*

  • oğuz atay'ın ölümünün 25. yılı nedeniyle anımsanan söz. yazarın kendisine aittir.
  • demiryolu hikayecileri'nin son cumlesi. her okudugumda icimi acitiyor nedese:

    "bir mektup yazmak istiyordum, ama adres bilmiyordum. yani hiçbir adres bilmiyordum. bana inanmazlardı, bunun için utanıyordum. bana herhangi bir adres söyler misiniz? diyemezdim. oysa herhangi bir adres yeterliydi benim için. bir zorluk daha vardı o zamanlar. şimdi de var -yani bir süre geçtiği halde- kendi adresimi de bu mektupta yazmak sorunu beni düşündürüyor.

    bu hikayemi, ekspres ya da posta treni artık -belki de sadece belirli bir süre için- geçmediği halde, bir yolunu bularak okuyucularıma -artık müşterim kalmadı- iletebilsem bile, nerede bulunduğumu nasıl anlatacağım? bu sorun da beni düşündürüyor. ama gene de ona yazmak, hep onun için yazmak, ona durmadan anlatmak, nerde olduğumu bildirmek istiyorum.

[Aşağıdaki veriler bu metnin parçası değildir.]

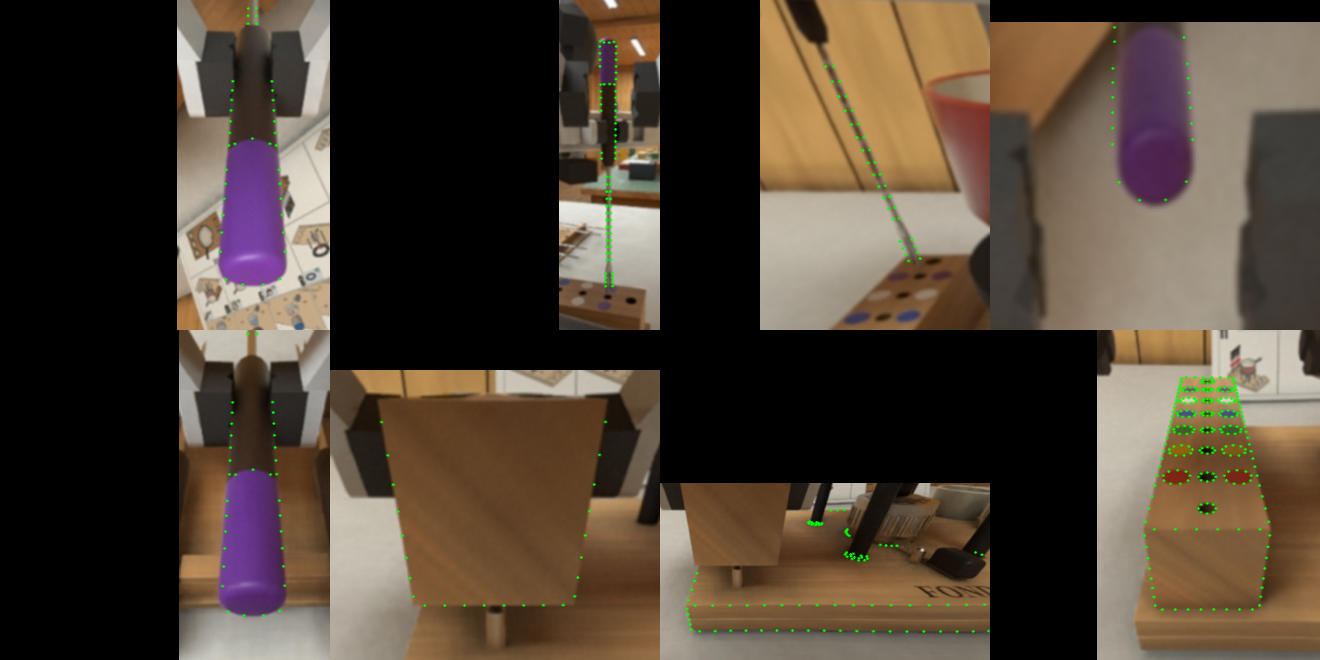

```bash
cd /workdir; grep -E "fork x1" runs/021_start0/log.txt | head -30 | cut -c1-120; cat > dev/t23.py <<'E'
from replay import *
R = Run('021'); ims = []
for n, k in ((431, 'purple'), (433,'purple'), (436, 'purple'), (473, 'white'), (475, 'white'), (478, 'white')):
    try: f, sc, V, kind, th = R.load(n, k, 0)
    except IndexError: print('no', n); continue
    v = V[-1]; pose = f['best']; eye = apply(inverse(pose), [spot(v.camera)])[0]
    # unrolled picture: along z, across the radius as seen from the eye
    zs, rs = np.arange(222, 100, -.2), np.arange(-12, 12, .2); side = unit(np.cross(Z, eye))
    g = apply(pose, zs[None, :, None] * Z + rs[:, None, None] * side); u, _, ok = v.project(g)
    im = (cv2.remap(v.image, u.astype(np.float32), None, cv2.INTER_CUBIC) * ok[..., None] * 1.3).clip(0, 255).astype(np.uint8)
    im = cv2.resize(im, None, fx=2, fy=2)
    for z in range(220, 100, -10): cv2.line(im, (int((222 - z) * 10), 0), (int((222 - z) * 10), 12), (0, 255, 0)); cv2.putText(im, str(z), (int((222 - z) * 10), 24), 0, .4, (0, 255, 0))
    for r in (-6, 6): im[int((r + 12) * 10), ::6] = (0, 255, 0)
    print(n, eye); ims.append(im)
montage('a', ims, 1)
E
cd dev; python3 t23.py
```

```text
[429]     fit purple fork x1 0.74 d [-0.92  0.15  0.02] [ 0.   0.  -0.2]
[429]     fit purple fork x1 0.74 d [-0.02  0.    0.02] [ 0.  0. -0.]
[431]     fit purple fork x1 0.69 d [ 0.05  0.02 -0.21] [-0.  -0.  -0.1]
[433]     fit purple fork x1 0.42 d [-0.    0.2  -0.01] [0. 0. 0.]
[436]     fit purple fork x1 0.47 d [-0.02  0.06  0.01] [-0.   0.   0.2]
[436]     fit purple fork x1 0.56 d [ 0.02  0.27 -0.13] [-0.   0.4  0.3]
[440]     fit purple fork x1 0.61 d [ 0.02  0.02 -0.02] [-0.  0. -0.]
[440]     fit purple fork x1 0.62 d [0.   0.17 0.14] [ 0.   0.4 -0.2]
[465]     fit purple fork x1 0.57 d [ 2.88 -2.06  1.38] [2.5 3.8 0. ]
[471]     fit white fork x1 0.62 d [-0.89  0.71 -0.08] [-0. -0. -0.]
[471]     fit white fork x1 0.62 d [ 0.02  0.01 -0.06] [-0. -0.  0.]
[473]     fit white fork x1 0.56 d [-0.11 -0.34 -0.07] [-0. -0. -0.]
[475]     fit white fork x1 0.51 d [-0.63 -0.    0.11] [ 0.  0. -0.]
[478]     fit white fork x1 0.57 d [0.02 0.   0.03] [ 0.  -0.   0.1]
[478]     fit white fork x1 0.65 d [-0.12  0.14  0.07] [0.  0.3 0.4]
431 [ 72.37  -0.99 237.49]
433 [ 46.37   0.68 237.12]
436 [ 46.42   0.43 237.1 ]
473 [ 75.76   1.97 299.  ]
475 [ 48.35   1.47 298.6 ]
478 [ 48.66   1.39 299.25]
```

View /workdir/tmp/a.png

    ben buradayım sevgili okuyucum,sen neredesin acaba?"
  • (bkz: meydan okumak)
  • bir disconnectus erectus sözü. nesnelere karşı insanlar seçimi.
  • öyküye müdahale etmeyi sevmem ey okuyucu ! bak sırf bu yüzden, bilmem hangi hanın girişinde bir kapıcıyım okuduğun öyküde. ya da soysuz bir koyun tüccarıyım bir rus hikayesinde. sen asla benim farkıma varmazsın. belki de hiç kimseyim. sırf iş, oluş, hareket getiren nesnesiz, mesnetsiz ve gizli öznelli kahramanların şerhlerini imzalıyorum.

    bir elma ağacının en sağlam dalına oturmuş, oradan sana bakmaktayım. aylardan haziran, senin okuduğun öykümle hiç benzeşmiyor zam'an. bir karaltı görünüyor ağacın gölgesinden gayrı. bana benziyor bu adam ve ben diretmekte ısrarlı; ben buradayim sevgili okuyucum sen neredesin acaba ?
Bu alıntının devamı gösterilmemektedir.